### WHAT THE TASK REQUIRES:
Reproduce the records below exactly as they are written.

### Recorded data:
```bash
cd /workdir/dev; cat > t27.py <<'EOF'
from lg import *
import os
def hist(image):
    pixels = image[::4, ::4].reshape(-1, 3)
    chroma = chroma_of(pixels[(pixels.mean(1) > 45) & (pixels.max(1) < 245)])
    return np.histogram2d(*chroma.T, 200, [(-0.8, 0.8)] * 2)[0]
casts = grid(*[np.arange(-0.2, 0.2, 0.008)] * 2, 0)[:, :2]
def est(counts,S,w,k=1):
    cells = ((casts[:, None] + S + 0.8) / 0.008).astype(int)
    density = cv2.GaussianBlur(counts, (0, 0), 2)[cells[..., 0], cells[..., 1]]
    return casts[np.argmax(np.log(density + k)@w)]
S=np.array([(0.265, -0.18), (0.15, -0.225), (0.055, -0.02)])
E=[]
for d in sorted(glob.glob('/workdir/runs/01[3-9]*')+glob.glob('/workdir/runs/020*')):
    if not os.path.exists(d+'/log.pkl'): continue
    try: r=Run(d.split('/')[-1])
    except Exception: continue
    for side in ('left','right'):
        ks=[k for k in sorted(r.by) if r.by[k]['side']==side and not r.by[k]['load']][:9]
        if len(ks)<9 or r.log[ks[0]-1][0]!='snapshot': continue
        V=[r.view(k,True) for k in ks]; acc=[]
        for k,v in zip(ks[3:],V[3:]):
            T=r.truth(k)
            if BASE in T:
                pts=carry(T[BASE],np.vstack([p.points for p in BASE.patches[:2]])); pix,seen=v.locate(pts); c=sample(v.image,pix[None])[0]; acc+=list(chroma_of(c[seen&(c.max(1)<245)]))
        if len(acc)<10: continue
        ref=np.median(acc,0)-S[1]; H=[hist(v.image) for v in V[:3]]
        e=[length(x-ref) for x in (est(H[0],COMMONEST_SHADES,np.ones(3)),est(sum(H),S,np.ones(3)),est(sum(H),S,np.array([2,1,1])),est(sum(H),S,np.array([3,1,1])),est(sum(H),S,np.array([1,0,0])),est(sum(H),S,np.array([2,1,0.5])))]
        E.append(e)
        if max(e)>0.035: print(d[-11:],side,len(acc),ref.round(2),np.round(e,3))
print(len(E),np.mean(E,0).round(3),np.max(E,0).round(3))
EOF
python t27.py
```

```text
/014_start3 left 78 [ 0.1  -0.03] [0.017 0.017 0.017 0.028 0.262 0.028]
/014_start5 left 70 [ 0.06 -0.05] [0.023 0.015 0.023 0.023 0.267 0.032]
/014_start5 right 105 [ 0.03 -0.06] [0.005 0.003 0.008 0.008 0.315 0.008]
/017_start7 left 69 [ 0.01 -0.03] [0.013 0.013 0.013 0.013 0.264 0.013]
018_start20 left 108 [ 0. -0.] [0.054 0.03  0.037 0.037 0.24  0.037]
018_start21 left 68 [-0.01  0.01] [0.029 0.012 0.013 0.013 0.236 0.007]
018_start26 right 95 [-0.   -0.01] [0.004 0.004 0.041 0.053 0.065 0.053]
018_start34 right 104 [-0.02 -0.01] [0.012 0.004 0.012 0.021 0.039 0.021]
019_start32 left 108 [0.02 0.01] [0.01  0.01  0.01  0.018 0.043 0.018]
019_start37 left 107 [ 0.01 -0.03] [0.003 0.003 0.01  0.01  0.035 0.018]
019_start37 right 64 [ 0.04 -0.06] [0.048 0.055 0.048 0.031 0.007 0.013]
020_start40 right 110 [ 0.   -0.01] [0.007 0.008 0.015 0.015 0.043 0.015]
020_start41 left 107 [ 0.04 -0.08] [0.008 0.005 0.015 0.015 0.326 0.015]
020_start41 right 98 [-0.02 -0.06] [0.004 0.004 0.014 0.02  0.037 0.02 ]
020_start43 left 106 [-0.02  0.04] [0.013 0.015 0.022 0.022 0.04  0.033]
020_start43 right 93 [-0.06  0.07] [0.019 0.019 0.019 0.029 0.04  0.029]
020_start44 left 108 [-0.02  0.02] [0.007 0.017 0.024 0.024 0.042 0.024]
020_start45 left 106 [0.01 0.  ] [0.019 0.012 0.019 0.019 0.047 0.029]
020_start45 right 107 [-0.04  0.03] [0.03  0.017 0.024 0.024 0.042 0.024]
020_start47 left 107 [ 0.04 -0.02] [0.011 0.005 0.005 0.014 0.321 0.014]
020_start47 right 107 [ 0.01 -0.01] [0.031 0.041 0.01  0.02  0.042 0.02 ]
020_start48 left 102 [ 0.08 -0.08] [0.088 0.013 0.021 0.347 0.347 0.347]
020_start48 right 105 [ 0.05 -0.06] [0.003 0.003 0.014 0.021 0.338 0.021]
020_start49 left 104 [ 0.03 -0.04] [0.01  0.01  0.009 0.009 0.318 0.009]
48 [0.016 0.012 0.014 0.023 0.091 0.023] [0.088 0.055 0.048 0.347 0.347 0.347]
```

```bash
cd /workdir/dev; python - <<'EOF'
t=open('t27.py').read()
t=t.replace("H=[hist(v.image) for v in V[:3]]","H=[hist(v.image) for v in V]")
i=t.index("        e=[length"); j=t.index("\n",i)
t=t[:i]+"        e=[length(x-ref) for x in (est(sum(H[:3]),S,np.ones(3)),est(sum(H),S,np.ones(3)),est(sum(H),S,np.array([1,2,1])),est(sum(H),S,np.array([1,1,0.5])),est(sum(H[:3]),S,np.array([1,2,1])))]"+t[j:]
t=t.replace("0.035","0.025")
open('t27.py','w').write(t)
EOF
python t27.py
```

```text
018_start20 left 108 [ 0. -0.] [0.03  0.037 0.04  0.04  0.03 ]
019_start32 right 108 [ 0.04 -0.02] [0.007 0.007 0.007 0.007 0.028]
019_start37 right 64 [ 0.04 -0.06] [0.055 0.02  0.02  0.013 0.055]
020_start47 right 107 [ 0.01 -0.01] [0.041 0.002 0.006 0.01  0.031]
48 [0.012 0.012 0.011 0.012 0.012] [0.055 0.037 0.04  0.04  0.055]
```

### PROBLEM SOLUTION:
```bash
cd /workdir/dev; cat > t27.py <<'EOF'
from lg import *
import os
def hist(image):
    pixels = image[::4, ::4].reshape(-1, 3)
    chroma = chroma_of(pixels[(pixels.mean(1) > 45) & (pixels.max(1) < 245)])
    return np.histogram2d(*chroma.T, 200, [(-0.8, 0.8)] * 2)[0]
casts = grid(*[np.arange(-0.2, 0.2, 0.008)] * 2, 0)[:, :2]
def est(counts,S,w,k=1):
    cells = ((casts[:, None] + S + 0.8) / 0.008).astype(int)
    density = cv2.GaussianBlur(counts, (0, 0), 2)[cells[..., 0], cells[..., 1]]
    return casts[np.argmax(np.log(density + k)@w)]
S=np.array([(0.265, -0.18), (0.15, -0.225), (0.055, -0.02)])
E=[]
for d in sorted(glob.glob('/workdir/runs/01[3-9]*')+glob.glob('/workdir/runs/020*')):
    if not os.path.exists(d+'/log.pkl'): continue
    try: r=Run(d.split('/')[-1])
    except Exception: continue
    for side in ('left','right'):
        ks=[k for k in sorted(r.by) if r.by[k]['side']==side and not r.by[k]['load']][:9]
        if len(ks)<9 or r.log[ks[0]-1][0]!='snapshot': continue
        V=[r.view(k,True) for k in ks]; acc=[]
        for k,v in zip(ks[3:],V[3:]):
            T=r.truth(k)
            if BASE in T:
                pts=carry(T[BASE],np.vstack([p.points for p in BASE.patches[:2]])); pix,seen=v.locate(pts); c=sample(v.image,pix[None])[0]; acc+=list(chroma_of(c[seen&(c.max(1)<245)]))
        if len(acc)<10: continue
        ref=np.median(acc,0)-S[1]; H=[hist(v.image) for v in V[:3]]
        e=[length(x-ref) for x in (est(H[0],COMMONEST_SHADES,np.ones(3)),est(sum(H),S,np.ones(3)),est(sum(H),S,np.array([2,1,1])),est(sum(H),S,np.array([3,1,1])),est(sum(H),S,np.array([1,0,0])),est(sum(H),S,np.array([2,1,0.5])))]
        E.append(e)
        if max(e)>0.035: print(d[-11:],side,len(acc),ref.round(2),np.round(e,3))
print(len(E),np.mean(E,0).round(3),np.max(E,0).round(3))
EOF
python t27.py
```

```text
/014_start3 left 78 [ 0.1  -0.03] [0.017 0.017 0.017 0.028 0.262 0.028]
/014_start5 left 70 [ 0.06 -0.05] [0.023 0.015 0.023 0.023 0.267 0.032]
/014_start5 right 105 [ 0.03 -0.06] [0.005 0.003 0.008 0.008 0.315 0.008]
/017_start7 left 69 [ 0.01 -0.03] [0.013 0.013 0.013 0.013 0.264 0.013]
018_start20 left 108 [ 0. -0.] [0.054 0.03  0.037 0.037 0.24  0.037]
018_start21 left 68 [-0.01  0.01] [0.029 0.012 0.013 0.013 0.236 0.007]
018_start26 right 95 [-0.   -0.01] [0.004 0.004 0.041 0.053 0.065 0.053]
018_start34 right 104 [-0.02 -0.01] [0.012 0.004 0.012 0.021 0.039 0.021]
019_start32 left 108 [0.02 0.01] [0.01  0.01  0.01  0.018 0.043 0.018]
019_start37 left 107 [ 0.01 -0.03] [0.003 0.003 0.01  0.01  0.035 0.018]
019_start37 right 64 [ 0.04 -0.06] [0.048 0.055 0.048 0.031 0.007 0.013]
020_start40 right 110 [ 0.   -0.01] [0.007 0.008 0.015 0.015 0.043 0.015]
020_start41 left 107 [ 0.04 -0.08] [0.008 0.005 0.015 0.015 0.326 0.015]
020_start41 right 98 [-0.02 -0.06] [0.004 0.004 0.014 0.02  0.037 0.02 ]
020_start43 left 106 [-0.02  0.04] [0.013 0.015 0.022 0.022 0.04  0.033]
020_start43 right 93 [-0.06  0.07] [0.019 0.019 0.019 0.029 0.04  0.029]
020_start44 left 108 [-0.02  0.02] [0.007 0.017 0.024 0.024 0.042 0.024]
020_start45 left 106 [0.01 0.  ] [0.019 0.012 0.019 0.019 0.047 0.029]
020_start45 right 107 [-0.04  0.03] [0.03  0.017 0.024 0.024 0.042 0.024]
020_start47 left 107 [ 0.04 -0.02] [0.011 0.005 0.005 0.014 0.321 0.014]
020_start47 right 107 [ 0.01 -0.01] [0.031 0.041 0.01  0.02  0.042 0.02 ]
020_start48 left 102 [ 0.08 -0.08] [0.088 0.013 0.021 0.347 0.347 0.347]
020_start48 right 105 [ 0.05 -0.06] [0.003 0.003 0.014 0.021 0.338 0.021]
020_start49 left 104 [ 0.03 -0.04] [0.01  0.01  0.009 0.009 0.318 0.009]
48 [0.016 0.012 0.014 0.023 0.091 0.023] [0.088 0.055 0.048 0.347 0.347 0.347]
```

```bash
cd /workdir/dev; python - <<'EOF'
t=open('t27.py').read()
t=t.replace("H=[hist(v.image) for v in V[:3]]","H=[hist(v.image) for v in V]")
i=t.index("        e=[length"); j=t.index("\n",i)
t=t[:i]+"        e=[length(x-ref) for x in (est(sum(H[:3]),S,np.ones(3)),est(sum(H),S,np.ones(3)),est(sum(H),S,np.array([1,2,1])),est(sum(H),S,np.array([1,1,0.5])),est(sum(H[:3]),S,np.array([1,2,1])))]"+t[j:]
t=t.replace("0.035","0.025")
open('t27.py','w').write(t)
EOF
python t27.py
```

```text
018_start20 left 108 [ 0. -0.] [0.03  0.037 0.04  0.04  0.03 ]
019_start32 right 108 [ 0.04 -0.02] [0.007 0.007 0.007 0.007 0.028]
019_start37 right 64 [ 0.04 -0.06] [0.055 0.02  0.02  0.013 0.055]
020_start47 right 107 [ 0.01 -0.01] [0.041 0.002 0.006 0.01  0.031]
48 [0.012 0.012 0.011 0.012 0.012] [0.055 0.037 0.04  0.04  0.055]
```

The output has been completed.